A locker room can be a healing sanctuary for players struggling with hurts, habits and hangups, and perhaps it could be for Sorsby, too. Addiction treatments demand structure and accountability over isolation. There is an argument to be made that the best place for Sorsby personally is in a locker room, for the accountability his teammates and coaches provide. In his petition to the court, Sorsby said he would work in conjunction with the NCAA to educate other athletes on the dangers of gambling.
His legal team, led by prominent sports labor lawyer Jeffrey Kessler, argued the NCAA is punishing Sorsby for a legitimate mental health condition after he was diagnosed with a gambling and anxiety disorder. Texas Tech athletic director Kirby Hocutt insisted in a lengthy statement that the university can offer support for Sorsby with clinical care, device monitoring, financial oversight and outpatient therapy regardless of whether he ever plays a snap for the Red Raiders. Hocutt argued that pulling him out of a structured environment and away from his support system does not protect him.
That very well may be true, but Texas Tech can offer all of that without allowing him on the field.
It’s easy to see why NCAA officials would be outraged by the ruling and the dangerous message one court has sent to the other 170,000 Division I athletes across the country. We’ve long suspected the NCAA had all of its teeth pulled in this new world of name, image and likeness deals. This ruling by one judge in Texas all but assures it.

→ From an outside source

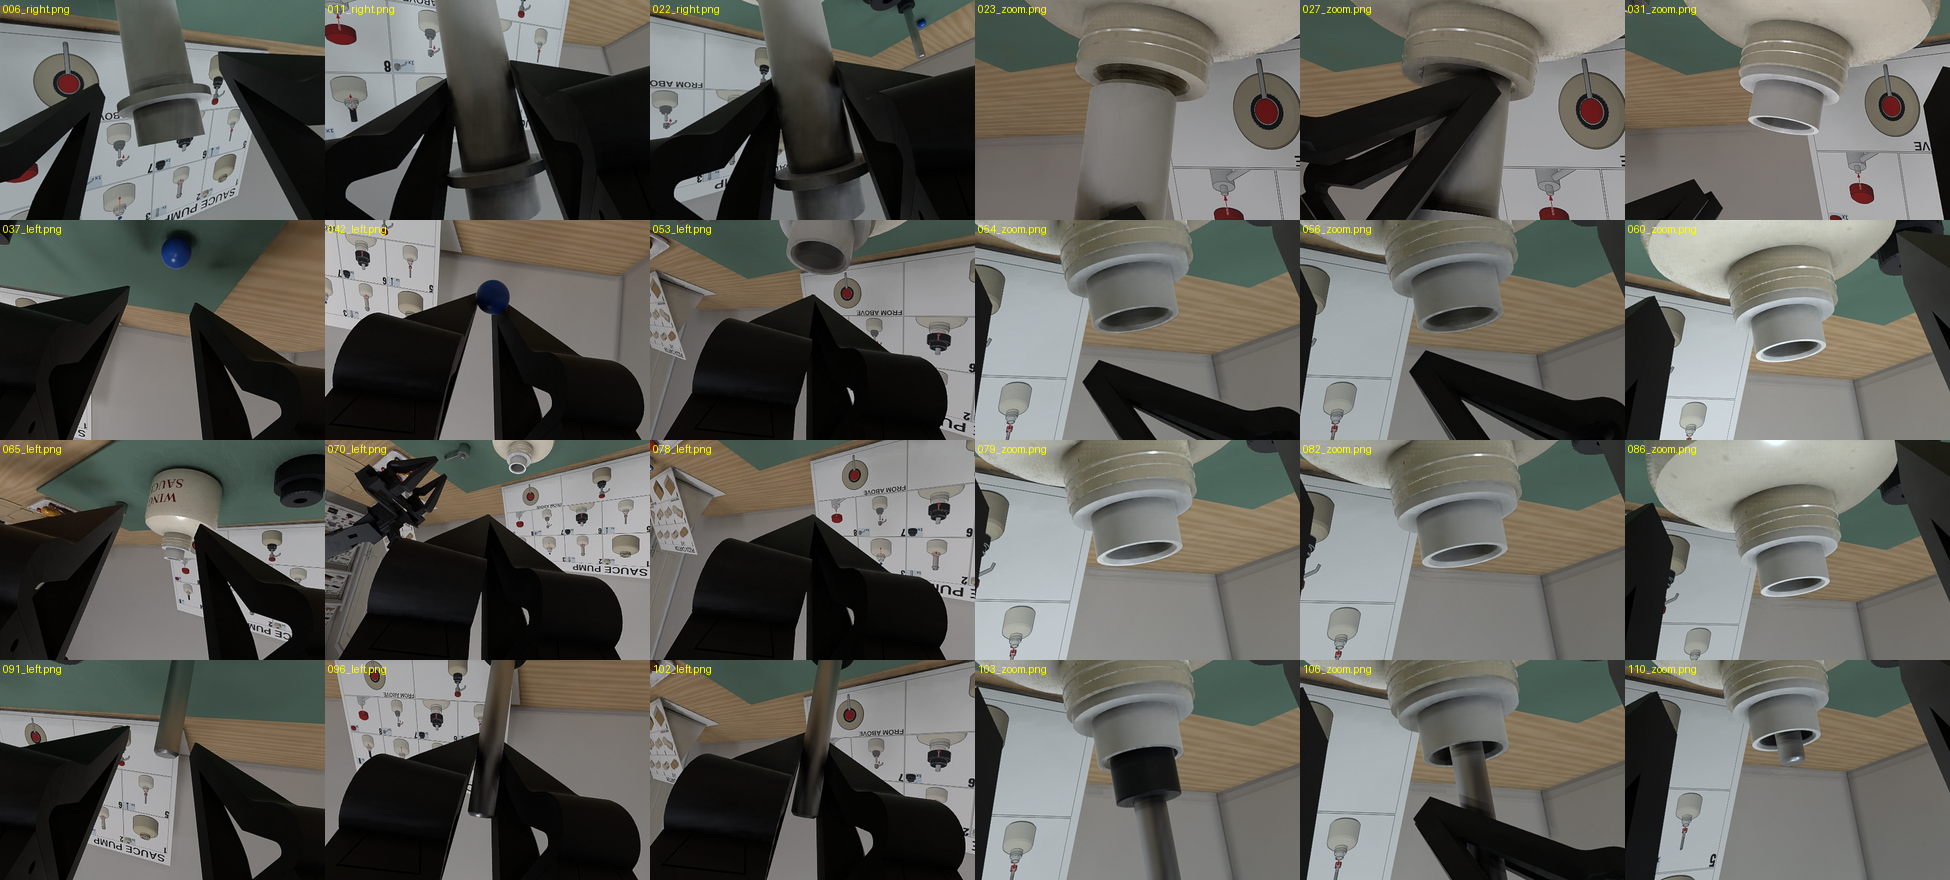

So Sorsby now gets to prepare for another college football season, while the NCAA, Big 12 and Texas Tech continue to feud over his eligibility and NFL teams temporarily delay the uncomfortable conversations over whether they can trust this quarterback to lead their franchise. All while another young adult clicks another online ad and places another $20 parlay bet.
Sorsby might be the first college athlete to admit this type of gambling addiction. He won’t be the last. You can bet on it.